Yadi sebagai Sekretaris Desa (Sekdes) menjelaskan bahwa acara ini digelar dalam rangka menyambut wafat Nabi Muhammad SAW beserta para ulama terkasih. “Kami mengadakan ibarat beson berkarang bersama dalam masyarakat.”

Ikan-ikan yang diperoleh bukan hasil tebaran sengaja, melainkan hasil sungai yang memang dibudidayakan secara tradisional dari tahun ke tahun. “Alhamdulillah dari hasil sungai sendiri, abadi dan memang dibudidayakan dari tradisi tahun menurun-menurun dari tahun dulu sampai sekarang,”
Jenis ikan yang banyak ditemukan di antaranya kebawang, samutek, keliat, paung, dan cengkak. Semua merupakan ikan sungai khas dusun setempat. Kegiatan ini diikuti warga, termasuk Ibu Kepala Desa yang turut serta mengumpulkan hasil tangkapan dalam ember merah besar.

Hasil tahun ini disebut lebih banyak dibandingkan tahun sebelumnya.
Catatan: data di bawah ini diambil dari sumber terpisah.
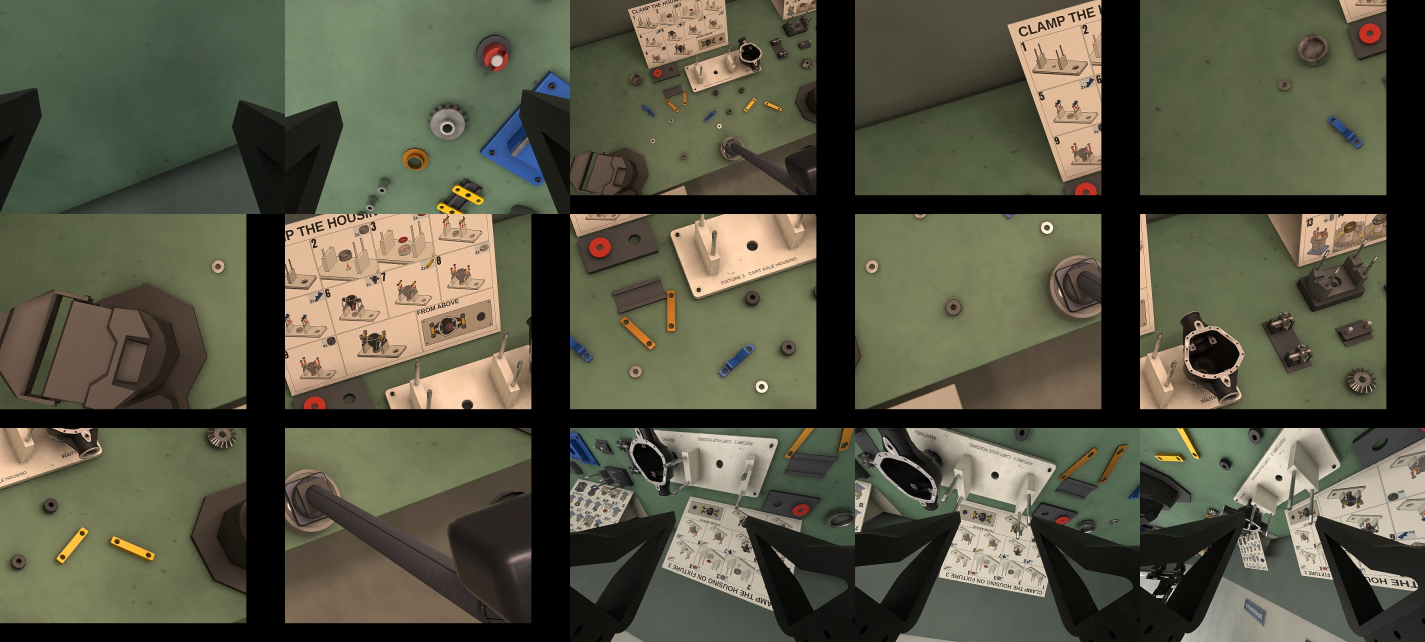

Sekdes berharap tradisi ini terus dilestarikan dan dikembangkan. “Insya Allah kami akan tetap abadikan dan kepada pemerintah pusat kalau bisa kami ingin membantu untuk dibidikkan dan dikembangkan untuk ke depannya”. Hasil tangkapan nantinya dibagikan kepada masyarakat. “Insyaallah dibagi ke masyarakat,” tegasnya, kegiatan ini ditujukan untuk kemajuan masyarakat agar warga bisa menikmati hasil sungai mereka sendiri.
Acara berlangsung meriah dengan partisipasi warga di sekitar sungai dan mempererat silaturahmi, kegiatan ini juga menjadi bukti bahwa tradisi lokal masih hidup dan bermanfaat bagi kesejahteraan warga Desa Tanjung Raya.